Characteristic for the metaphor is that at any given point, it is clear who has the initiative. During this time, the other part can comfortable sit back and rest assured that it is "the other's" responsibility to pick up the phone.

System Development Requires Mutual Proactive Involvement

In system development, I want both sides to be equivalently engaged and involved in the work all the time. Creating a strict model a la Domain Driven Design is a creative and collaborative work that requires both sides (business and IT) to feel the responsibility to take the initiative whenever they are struck with an idea (often late at night) and ensure that every new insight or idea is brought into the common work. At no time can either side lean back and rest assured that "I am not responsible at the moment".

End of Customer-Provider

So, can we please put the Customer-Provider metaphor behind us? It does not really help us in guiding our ideas, thoughts, or behaviour in any direction that is well aligned with the agile values of modern system development. If we absolutely need a metaphor, we must look for another one.

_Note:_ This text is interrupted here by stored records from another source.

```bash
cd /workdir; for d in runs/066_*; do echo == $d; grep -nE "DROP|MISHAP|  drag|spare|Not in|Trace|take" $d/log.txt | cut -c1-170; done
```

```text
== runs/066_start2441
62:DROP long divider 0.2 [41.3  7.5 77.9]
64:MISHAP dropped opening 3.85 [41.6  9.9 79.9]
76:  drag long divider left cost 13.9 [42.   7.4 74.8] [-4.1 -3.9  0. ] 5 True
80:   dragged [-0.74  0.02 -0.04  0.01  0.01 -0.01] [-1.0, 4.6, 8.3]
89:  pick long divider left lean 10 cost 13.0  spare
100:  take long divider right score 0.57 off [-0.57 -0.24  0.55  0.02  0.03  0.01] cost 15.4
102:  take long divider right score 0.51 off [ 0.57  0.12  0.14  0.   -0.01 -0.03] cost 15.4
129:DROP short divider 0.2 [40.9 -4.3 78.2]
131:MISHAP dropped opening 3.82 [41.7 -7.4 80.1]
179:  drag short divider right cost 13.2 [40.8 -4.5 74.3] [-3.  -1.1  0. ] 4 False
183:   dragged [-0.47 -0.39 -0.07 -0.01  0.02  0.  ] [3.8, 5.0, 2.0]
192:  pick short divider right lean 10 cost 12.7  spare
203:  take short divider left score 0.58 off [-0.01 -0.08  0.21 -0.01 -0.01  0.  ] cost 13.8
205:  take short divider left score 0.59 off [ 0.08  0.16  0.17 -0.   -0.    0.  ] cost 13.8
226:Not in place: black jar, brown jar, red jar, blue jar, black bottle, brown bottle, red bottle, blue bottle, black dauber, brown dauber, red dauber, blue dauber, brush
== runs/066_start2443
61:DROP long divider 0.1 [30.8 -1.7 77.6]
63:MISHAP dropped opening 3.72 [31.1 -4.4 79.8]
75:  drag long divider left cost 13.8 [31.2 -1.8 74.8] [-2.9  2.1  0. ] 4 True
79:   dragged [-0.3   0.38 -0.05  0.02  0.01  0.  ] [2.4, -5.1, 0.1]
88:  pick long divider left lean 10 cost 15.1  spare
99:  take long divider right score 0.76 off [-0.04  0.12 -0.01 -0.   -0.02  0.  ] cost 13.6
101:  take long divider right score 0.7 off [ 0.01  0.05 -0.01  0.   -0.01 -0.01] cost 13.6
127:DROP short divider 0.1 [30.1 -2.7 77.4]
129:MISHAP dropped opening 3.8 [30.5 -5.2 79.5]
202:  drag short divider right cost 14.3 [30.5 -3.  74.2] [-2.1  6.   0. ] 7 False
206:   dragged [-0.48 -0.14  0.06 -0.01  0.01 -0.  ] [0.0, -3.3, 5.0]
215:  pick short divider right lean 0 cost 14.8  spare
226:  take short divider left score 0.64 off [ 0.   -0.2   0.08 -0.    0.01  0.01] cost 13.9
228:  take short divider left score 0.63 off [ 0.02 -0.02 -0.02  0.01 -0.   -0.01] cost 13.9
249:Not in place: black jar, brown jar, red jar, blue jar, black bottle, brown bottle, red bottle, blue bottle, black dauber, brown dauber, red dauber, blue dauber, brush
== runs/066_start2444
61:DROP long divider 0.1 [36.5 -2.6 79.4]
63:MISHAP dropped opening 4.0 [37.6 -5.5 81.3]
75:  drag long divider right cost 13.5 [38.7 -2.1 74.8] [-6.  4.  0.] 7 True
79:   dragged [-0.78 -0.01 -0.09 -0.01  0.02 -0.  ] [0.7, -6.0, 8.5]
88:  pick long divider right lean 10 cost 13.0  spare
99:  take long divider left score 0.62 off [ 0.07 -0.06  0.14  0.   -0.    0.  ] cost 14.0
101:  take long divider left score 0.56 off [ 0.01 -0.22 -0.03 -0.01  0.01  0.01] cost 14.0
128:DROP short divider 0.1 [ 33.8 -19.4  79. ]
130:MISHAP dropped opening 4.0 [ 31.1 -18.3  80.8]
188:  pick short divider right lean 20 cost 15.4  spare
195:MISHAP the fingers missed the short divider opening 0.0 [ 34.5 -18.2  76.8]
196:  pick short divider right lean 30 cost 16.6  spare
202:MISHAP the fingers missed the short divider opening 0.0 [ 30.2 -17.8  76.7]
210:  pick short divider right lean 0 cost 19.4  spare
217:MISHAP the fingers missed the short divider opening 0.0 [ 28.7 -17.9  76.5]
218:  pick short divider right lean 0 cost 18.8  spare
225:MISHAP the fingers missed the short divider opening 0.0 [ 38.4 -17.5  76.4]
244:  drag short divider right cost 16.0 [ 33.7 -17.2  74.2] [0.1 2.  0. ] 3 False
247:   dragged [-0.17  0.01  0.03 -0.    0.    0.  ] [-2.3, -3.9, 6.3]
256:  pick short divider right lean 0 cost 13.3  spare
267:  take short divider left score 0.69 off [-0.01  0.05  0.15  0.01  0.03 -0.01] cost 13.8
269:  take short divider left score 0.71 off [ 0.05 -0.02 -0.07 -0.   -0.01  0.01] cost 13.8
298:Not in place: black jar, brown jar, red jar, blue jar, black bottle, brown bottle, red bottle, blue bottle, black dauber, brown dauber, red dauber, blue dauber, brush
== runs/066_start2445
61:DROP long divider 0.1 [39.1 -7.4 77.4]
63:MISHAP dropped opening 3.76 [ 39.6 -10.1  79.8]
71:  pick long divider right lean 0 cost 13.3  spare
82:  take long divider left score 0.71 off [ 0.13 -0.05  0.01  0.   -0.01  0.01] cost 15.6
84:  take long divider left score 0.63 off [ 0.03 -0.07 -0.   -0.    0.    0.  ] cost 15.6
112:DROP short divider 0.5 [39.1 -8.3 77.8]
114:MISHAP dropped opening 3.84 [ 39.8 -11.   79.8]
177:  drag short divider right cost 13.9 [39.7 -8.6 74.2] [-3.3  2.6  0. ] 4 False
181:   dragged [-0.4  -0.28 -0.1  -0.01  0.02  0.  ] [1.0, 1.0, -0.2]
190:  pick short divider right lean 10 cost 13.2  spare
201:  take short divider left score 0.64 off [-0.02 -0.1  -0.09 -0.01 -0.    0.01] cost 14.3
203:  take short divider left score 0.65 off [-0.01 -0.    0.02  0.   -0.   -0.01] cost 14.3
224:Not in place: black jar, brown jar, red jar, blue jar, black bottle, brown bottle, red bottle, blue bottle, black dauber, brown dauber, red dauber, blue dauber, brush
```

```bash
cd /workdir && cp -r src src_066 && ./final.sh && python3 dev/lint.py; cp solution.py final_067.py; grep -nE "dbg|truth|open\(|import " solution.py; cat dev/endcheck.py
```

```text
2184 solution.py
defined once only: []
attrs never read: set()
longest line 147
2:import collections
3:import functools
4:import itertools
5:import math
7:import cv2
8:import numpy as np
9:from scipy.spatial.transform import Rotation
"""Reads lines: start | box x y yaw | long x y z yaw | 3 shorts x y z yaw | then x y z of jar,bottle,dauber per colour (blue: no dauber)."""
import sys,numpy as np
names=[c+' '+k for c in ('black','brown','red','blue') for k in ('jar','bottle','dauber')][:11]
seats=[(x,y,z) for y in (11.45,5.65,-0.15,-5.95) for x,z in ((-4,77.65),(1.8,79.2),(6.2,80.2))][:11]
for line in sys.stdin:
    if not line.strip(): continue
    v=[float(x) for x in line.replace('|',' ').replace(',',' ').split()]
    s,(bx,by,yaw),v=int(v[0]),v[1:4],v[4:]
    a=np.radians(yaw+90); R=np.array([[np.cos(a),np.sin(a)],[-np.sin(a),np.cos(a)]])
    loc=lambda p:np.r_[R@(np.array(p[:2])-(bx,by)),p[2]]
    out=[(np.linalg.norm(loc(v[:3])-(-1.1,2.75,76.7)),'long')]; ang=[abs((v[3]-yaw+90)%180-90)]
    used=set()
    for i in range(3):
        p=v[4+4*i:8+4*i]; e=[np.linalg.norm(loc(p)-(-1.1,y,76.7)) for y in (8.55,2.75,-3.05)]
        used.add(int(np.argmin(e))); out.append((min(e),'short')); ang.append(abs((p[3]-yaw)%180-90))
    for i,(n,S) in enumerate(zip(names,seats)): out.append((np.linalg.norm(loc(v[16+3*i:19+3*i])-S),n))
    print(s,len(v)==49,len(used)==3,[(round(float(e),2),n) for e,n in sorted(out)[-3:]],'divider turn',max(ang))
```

On a side note, Swedish agile front figure Marcus Ahnve pushes the idea that it is time for us as a line of industry to stop working by metaphors. Instead of saying "system development is like construction" or "is like product manufacturing" we should start talking about system development on its own merits. I agree that it is about time - actually my grandfather could have been a programmer, and I could have been the father of some young developer in the profession today. On a similar tone, Eric Evans has also mused on the subject under the tittle "Software is (Not) Like That". I second both of these thinkers that we need to be careful with metaphors, and we would be better of without metaphors that with bad ones.

Joint Venture as a Better Metaphor

However, if we necessarily must metaphors at all, and if we insist on picking them from the business world, then I would suggest another one. I would suggest one where the information exchange is more intense, where both sides have the initiative all the time and where booth sides care about the result they create in common. I would suggest using Joint Venture as a metaphor instead.


In a joint venture two parties decide that they should cooperate over some common interest and work towards some goal that is out of reach for either of them. A good example is the cooperation between Sony and Ericsson to create a mobile phone that was also a nice piece of consumer electronics.

Sony and Ericsson did not solve this by Sony putting in an order to Ericsson to build a mobile phone according to their consumer-electronics specification. Neither did Ericsson put in an order the other way around. Instead they started a new company, SonyEricsson, where each part owed 50% of the stock of shares. In this shared company, both parties invested by sending some of their best engineers, and both parties committed to supporting the joint venture so that it would bear fruit. Which, by the way it did. I think this situation better resembles the interactions and caring that we experience in a well functioning system development initiative.

Bear in mind; we still use "joint venture" just as a metaphor. If someone wants to actually do business this way I will be really interested to sit by and watch. But I will probably not line up to invest. However, used as a metaphor, I think joint-venture would be more helpful that customer-provider.


And being helpful is all I ask from a metaphor.


So, at Monday morning, we might as well stop referring to the business people as our Customers, and instead refer to them as our Partner. It might actually make a difference.

Yours


   Dan


ps I did present a blitz presentation on this idea at the Agile Sverige 2010 conference at which the use of language and metaphors was a theme that emerged.